The impact cannot be underestimated. Eating a vegan diet for one month would save approximately 30 animal lives, 913 square feet of forest, and 127,000 liters of water.

The Proof is in the Pudding

For chefs like Instagram chef WoonHeng Chia, it’s still flavor first. “Once, I made vegan drumsticks using tofu skin, and a lot of people couldn’t believe it, and said, “it looks exactly like a drumstick!” WoonHeng grew up in Malaysia, and moved to the US 30 years ago. For her, many of the meat recipes she turns into vegan use the cuisine of her childhood. “Those are the foods that I grew up with, that I looked forward to at the vegetarian stalls. Those drumsticks are made out of yuba skin or tofu skin.” WoonHeng’s videos collect millions of views and are followed around the world. It is a visual revolution that she helps lead, as well as a dietary one; curious omnivores and vegetarians who want to ‘see it to believe it’ before they make the change, can do so. WoonHeng believes that for many, it is the excitement of seeing beloved meat dishes turned into vegan options, using substitutes like tofu and mushrooms, that drives their transition away from animal products. 
 

Veganism’s home online

It makes sense that social media, and its ability to connect others immediately, is the birthplace of a diet that is inventing itself daily. “People are collaborating,” explains Zacchary Bird, an Australian vegan chef whose latest cookbook ‘The Vegan Butcher’ prompted endorsements from New Zealand’s Prime Minister Jacinda Ardern and Britain’s Nigella Lawson. “A great example of how social media and veganism have grown together is aquafaba, which is the liquid from a can of chickpeas. It's this miracle egg replacement, but you can go and track the history in a Facebook group called ‘Vegan Meringue Hits and Misses’.”

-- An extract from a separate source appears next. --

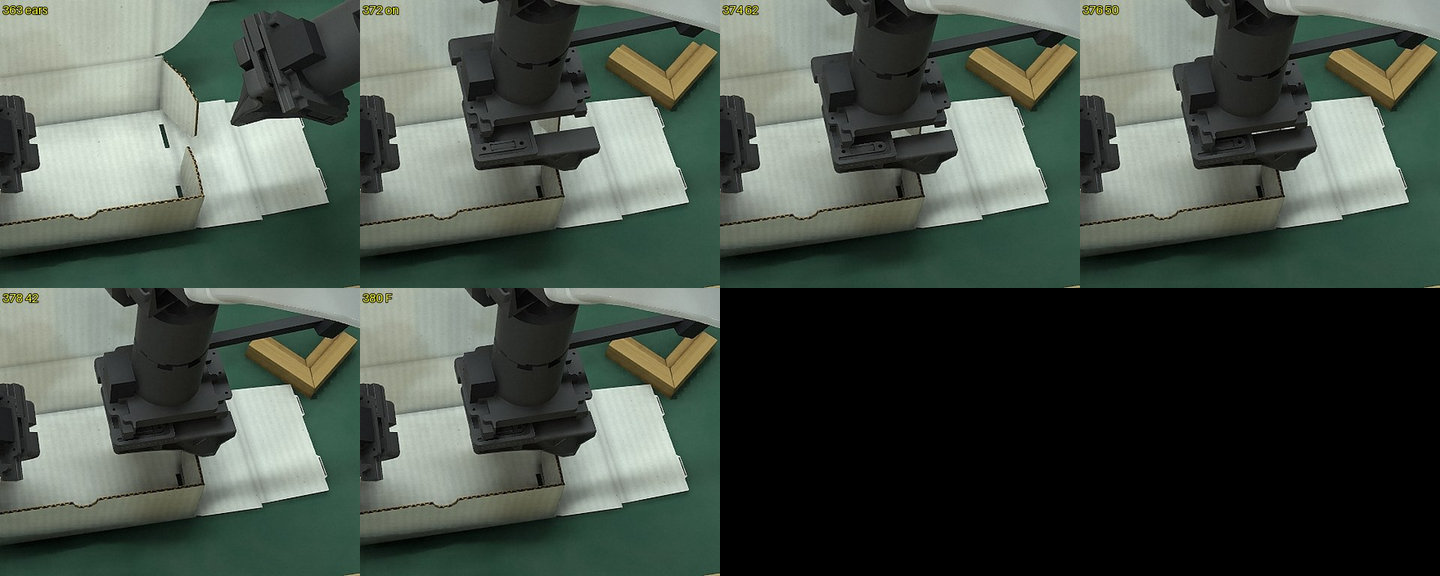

Products like aquafaba are a classic example of the rapidly expanding vegan food industry, which is expected to value at $22 billion by 2025.

As vegan food trends like Veganuary continue to grow online, the transformation seems to be as much an appetite for community, as it does for delicious food. As Zacchary puts it, “we’re using the power of social media to very rapidly test and bring new products and ideas to the community, as a community.”